I find her statement completely true. While in general, the last thing America needs is more legislation, people are dying for someone else's unrealistic standard of beauty.

My friend Edina is a fashion designer in New York. We had a conversation about fashion a while ago that put somethings into perspective for me. Edina had made a comment about almost being finished with her sample clothing, and I asked if she was going to model any of her fashion. She laughed, and with the my-god-how-dense-can-you-be tone she has perfected, stated, "Honey, I can't fit any of the sample clothes. Those are for the models."

I asked her why she would make clothes she could not wear, expecting to hear some spiel about working to fit a model's shape. She instead told me "Fabric is expensive. Smaller clothes are cheaper."

While I am sure it is not that simple for the major couture houses, Edina's explanation made sense.

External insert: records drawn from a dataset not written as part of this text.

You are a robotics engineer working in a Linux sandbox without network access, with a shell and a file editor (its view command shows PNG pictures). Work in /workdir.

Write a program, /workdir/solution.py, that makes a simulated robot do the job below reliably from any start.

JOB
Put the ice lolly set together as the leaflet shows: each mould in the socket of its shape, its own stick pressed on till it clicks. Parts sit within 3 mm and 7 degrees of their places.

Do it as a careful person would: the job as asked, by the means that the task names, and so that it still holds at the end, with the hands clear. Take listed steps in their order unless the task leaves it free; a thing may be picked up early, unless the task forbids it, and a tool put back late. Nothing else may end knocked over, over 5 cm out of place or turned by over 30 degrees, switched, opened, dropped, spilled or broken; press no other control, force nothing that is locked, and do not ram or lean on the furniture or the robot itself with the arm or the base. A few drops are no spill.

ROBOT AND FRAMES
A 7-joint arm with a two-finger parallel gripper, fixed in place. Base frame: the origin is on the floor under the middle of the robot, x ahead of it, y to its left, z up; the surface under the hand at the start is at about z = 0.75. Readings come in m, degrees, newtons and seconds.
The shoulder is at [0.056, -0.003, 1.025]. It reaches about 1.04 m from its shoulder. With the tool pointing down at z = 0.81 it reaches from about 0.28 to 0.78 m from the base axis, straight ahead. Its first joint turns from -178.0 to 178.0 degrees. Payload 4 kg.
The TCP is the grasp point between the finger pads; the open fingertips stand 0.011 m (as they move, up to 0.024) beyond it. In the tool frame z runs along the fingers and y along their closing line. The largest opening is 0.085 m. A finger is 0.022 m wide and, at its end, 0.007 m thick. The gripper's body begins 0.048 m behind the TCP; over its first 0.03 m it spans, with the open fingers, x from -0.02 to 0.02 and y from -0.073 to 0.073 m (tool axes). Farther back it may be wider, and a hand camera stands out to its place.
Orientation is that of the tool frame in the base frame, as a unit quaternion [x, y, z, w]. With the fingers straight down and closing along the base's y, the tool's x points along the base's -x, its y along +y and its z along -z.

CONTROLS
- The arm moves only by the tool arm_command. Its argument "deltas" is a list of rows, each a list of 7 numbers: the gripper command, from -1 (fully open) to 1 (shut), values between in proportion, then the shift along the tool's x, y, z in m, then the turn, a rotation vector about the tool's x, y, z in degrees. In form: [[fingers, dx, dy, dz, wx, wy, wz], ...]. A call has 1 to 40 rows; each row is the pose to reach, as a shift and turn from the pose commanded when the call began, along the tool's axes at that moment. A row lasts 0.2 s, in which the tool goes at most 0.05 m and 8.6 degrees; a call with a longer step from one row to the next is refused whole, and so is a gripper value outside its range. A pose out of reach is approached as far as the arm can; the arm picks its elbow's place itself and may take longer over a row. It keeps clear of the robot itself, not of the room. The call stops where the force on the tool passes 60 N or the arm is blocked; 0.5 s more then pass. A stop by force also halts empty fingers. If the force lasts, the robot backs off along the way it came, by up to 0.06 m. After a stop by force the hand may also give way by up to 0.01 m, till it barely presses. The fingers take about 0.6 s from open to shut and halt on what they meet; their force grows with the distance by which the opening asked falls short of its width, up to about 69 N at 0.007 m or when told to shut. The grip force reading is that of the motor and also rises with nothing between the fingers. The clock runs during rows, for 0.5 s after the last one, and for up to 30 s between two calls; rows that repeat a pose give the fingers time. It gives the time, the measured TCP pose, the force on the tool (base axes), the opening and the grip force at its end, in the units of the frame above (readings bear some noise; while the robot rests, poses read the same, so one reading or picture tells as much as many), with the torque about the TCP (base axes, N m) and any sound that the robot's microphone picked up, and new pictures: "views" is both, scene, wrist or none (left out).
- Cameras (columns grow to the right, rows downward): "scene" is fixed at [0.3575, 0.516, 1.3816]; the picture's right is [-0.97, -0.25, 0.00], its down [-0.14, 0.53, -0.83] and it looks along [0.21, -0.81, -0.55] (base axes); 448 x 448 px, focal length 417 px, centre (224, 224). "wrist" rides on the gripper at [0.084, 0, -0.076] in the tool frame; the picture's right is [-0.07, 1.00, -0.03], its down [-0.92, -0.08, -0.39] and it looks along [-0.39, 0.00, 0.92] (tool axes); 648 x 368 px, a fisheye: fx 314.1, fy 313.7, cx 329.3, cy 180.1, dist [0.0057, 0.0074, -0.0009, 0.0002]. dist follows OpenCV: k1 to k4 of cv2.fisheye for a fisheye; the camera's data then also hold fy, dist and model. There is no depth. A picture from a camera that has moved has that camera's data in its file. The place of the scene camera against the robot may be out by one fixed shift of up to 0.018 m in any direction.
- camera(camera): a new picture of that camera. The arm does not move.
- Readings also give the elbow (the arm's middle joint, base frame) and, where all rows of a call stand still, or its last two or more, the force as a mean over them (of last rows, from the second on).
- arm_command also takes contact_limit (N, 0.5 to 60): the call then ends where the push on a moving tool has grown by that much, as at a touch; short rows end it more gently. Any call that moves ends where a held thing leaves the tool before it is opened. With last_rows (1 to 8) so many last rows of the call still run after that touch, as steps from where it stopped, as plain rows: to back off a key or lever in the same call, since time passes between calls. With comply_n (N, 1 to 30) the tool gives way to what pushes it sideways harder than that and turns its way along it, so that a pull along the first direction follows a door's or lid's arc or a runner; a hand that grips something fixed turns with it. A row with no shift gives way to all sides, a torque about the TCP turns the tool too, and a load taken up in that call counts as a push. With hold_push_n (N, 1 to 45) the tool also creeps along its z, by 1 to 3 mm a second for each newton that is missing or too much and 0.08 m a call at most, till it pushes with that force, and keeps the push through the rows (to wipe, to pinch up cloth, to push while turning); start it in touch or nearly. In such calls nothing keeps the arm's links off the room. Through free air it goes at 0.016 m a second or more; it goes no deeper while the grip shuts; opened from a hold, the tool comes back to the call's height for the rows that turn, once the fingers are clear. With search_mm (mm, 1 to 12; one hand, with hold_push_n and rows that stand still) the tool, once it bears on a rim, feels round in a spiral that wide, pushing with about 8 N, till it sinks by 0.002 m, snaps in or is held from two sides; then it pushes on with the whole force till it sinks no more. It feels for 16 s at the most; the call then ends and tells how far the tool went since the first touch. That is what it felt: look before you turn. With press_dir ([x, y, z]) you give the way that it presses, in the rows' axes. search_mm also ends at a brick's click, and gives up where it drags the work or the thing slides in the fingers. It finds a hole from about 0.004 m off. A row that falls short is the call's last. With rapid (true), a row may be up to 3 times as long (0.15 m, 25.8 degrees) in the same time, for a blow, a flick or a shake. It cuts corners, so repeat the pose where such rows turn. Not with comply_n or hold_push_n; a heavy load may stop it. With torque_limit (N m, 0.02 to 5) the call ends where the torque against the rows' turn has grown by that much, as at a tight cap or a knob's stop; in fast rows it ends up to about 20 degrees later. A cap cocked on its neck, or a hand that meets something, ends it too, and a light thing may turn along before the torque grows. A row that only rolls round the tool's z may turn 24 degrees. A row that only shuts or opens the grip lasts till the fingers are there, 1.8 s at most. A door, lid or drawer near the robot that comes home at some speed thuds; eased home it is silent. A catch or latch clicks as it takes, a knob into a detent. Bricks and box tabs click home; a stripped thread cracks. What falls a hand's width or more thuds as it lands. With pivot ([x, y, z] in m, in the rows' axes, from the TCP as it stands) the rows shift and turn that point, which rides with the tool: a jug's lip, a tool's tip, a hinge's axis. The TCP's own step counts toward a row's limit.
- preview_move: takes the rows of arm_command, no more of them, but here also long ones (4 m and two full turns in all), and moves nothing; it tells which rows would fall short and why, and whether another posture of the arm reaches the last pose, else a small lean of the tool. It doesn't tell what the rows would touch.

Sometimes, a lack of resources dictates what you present and who you use to present. However, the fact that designers have accepted size 0 and 00 as normal is a bit disturbing.

Givan goes on to say:

The fashion industry has to ask itself: Why do we want to be represented by a model who the average person would suspect is sick? Why shoot an advertising campaign using a model that women would pity rather than envy?
The fashion industry likes to point out that a lot of these models are naturally super-skinny because of their metabolism, age or genetics. So what? Pear shapes are natural, too, but the industry has no trouble rejecting them.
The industry needs to think of models as women -- not as girls, mannequins, coat hangers or any of the other terms typically used to describe them. Think of them as women, and perhaps that's what they'll more often resemble.
Another valid point made. Flipping through the pages of Elle magazine this month, I found that the fantasy had lost quite a bit of its luster. I remember looking at the two or three outfits profiled in their pages, and noting how the model didn't seem to fit the clothes. Some clothes (like wrap tops and dresses) are designed to accentuate womanly curves - so why don't the models reflect that? Dresses with detailing in and around the chest look ridiculous hanging against a 32AA bust.
Maybe the fashion industry would benefit from learning to create a range of fantasies, as opposed to rigidly defending one waning ideal.